ModerateCaution
Bee pollen and royal jelly are both bee-derived products that can trigger allergic reactions, and taking them together increases cumulative exposure to bee allergens and the risk of a serious reaction.
Recommendation: If you have pollen allergies, asthma, or any history of bee product reactions, do not combine these and seek medical advice before use. Stop immediately and seek care if swelling, hives, or breathing difficulty occur.
InfoSynergy
Royal jelly and vitamin C provide complementary antioxidant support without a known adverse interaction, and are commonly combined in supplements.
Recommendation: Reasonable to take together. People with bee-product allergy should still avoid royal jelly regardless of the vitamin C.
ModerateCaution
Both supplements independently lower the body's clotting capacity, Royal Jelly by potentiating anticoagulation (as shown in a warfarin case report) and Nattokinase through documented fibrinolytic and antiplatelet activity. Used together they can compound this effect, increasing the theoretical risk of easy bruising, prolonged bleeding, or more pronounced anticoagulation, especially in anyone also taking a blood thinner, aspirin, fish oil, or other antiplatelet supplement.
Recommendation: Most healthy adults not on blood thinners can use both, but watch for easy bruising, nosebleeds, bleeding gums, or prolonged bleeding from cuts. Do NOT combine without medical supervision if you take warfarin, a DOAC, aspirin, clopidogrel, or other antiplatelet/anticoagulant agents. Stop both at least 1 to 2 weeks before any surgery or dental extraction. If you choose to use both, keep Nattokinase at conservative doses (around 2,000 FU per day) and report any unusual bleeding to your clinician.
ModerateCaution
Royal Jelly and Garlic Extract both lower blood pressure through nitric-oxide-driven vasodilation (Royal Jelly additionally via ACE-inhibitory peptides), and both can modestly reduce clotting. Stacking them can cause an additive drop in blood pressure, with possible lightheadedness or dizziness, and a small additive increase in bleeding tendency.
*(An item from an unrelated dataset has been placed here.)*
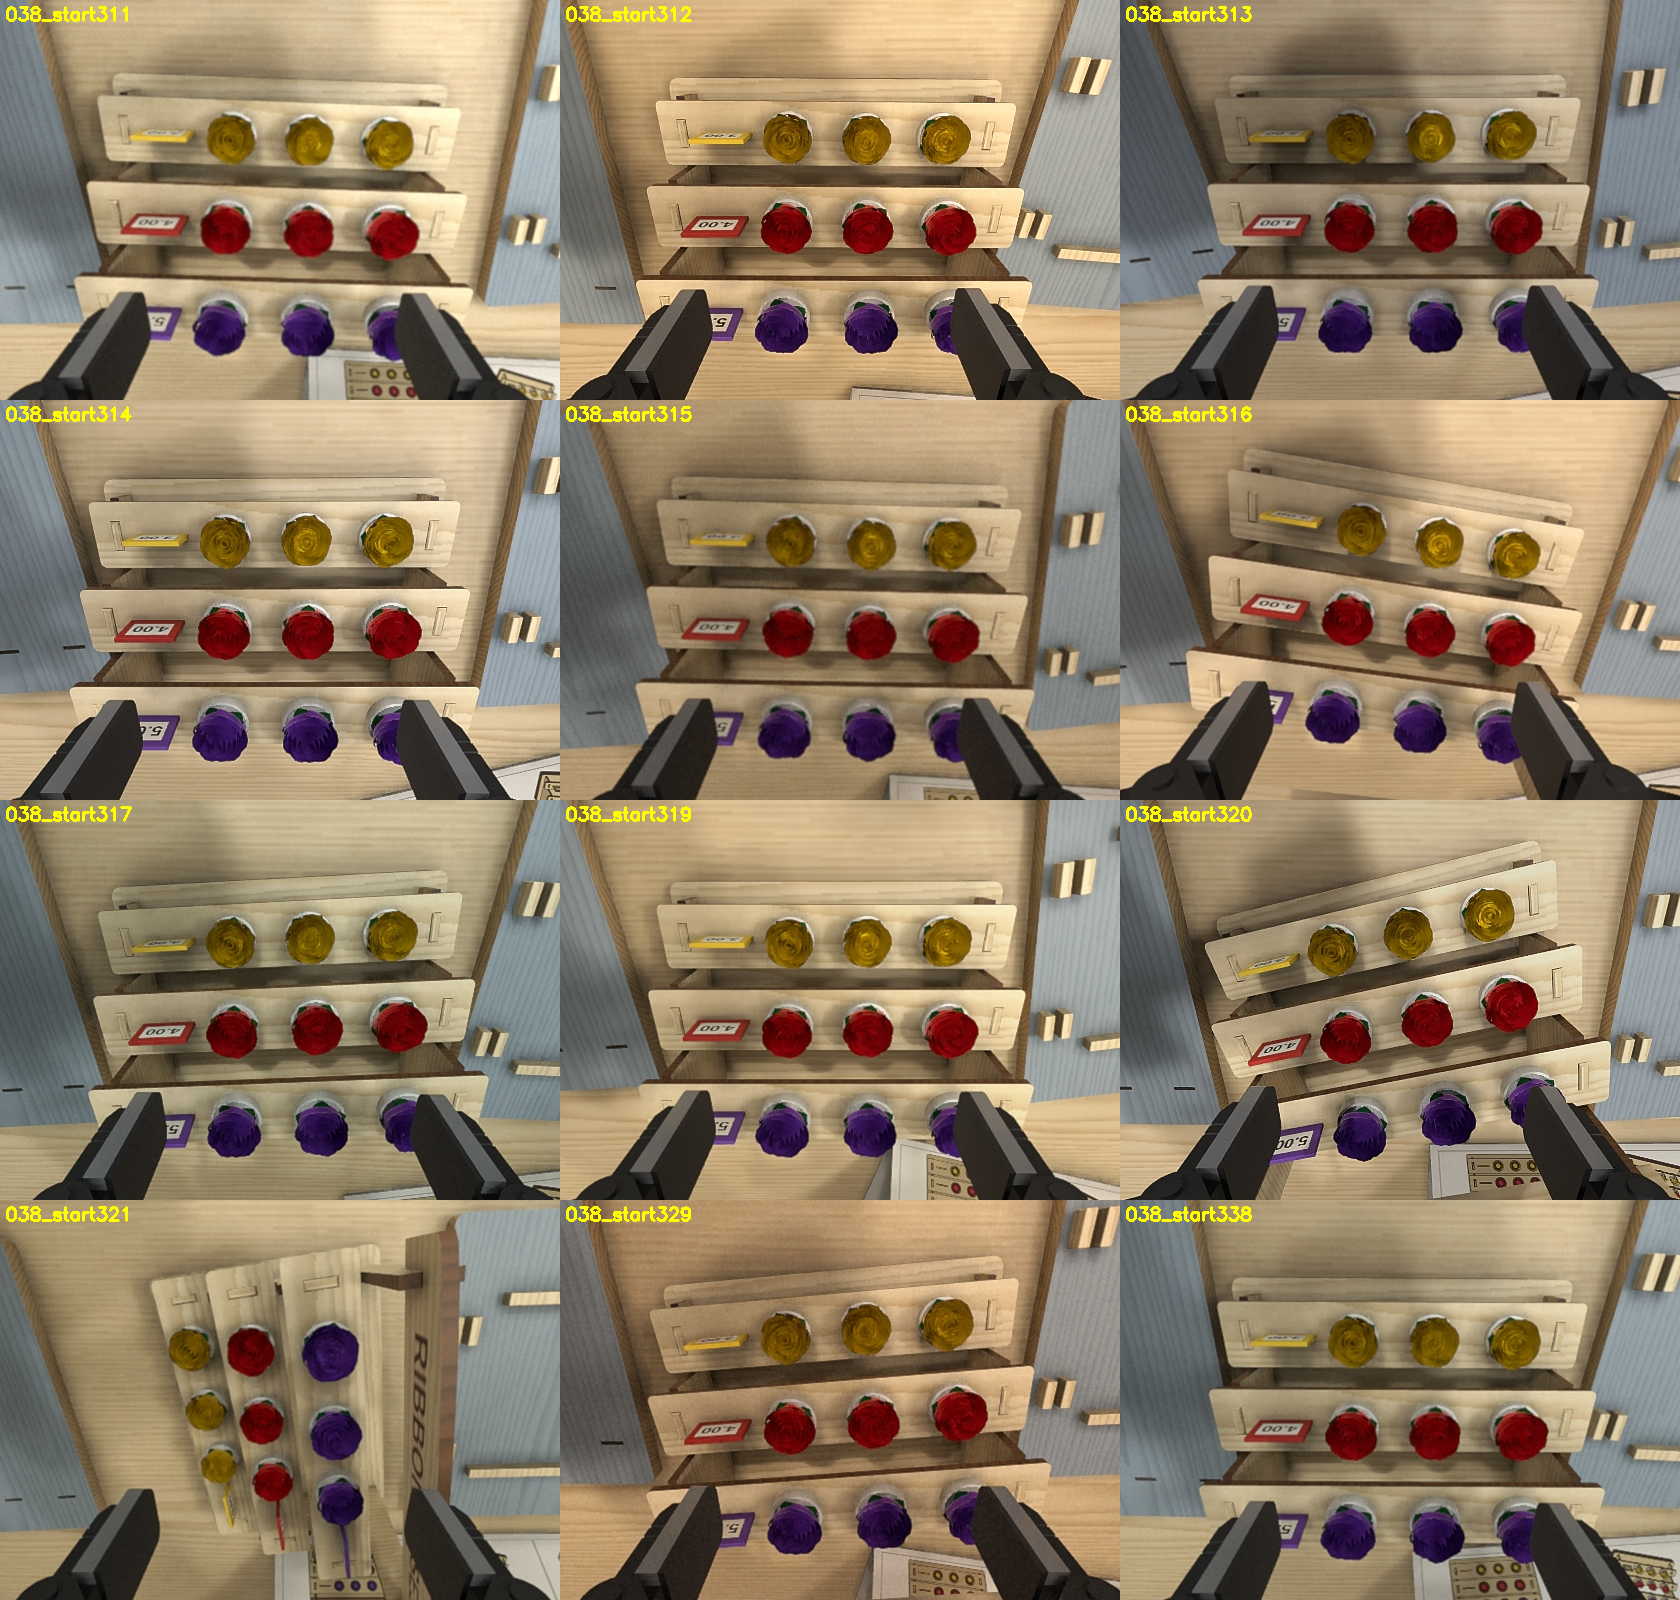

Recommendation: If you have normal blood pressure the combination is generally fine, but introduce them one at a time and stand up slowly at first to gauge any dizziness. If you take antihypertensive medication, monitor blood pressure at home for additive lowering and adjust under your clinician's guidance to avoid hypotension. Apply the same surgical-bleeding precaution as with other antiplatelet supplements: pause both 1 to 2 weeks before surgery. No specific dose ceiling is required for healthy users; use standard label doses of each.
SeriousCaution
Royal Jelly has case-report evidence of potentiating warfarin. An elderly patient with previously stable warfarin therapy developed hematuria with INR 6.88-7.29 after starting Royal Jelly one week earlier, with no other clear medication, diet, travel, illness, alcohol, tobacco, or adherence explanation. The mechanism is unknown, but the observed INR rise and bleeding make the combination clinically important.
Recommendation: Avoid Royal Jelly while taking warfarin unless your anticoagulation clinician has reviewed the risk. If Royal Jelly has already been started, tell the anticoagulation clinic promptly and ask whether INR should be checked sooner. Seek urgent care for visible bleeding, black stools, blood in urine, severe headache, weakness, or dizziness.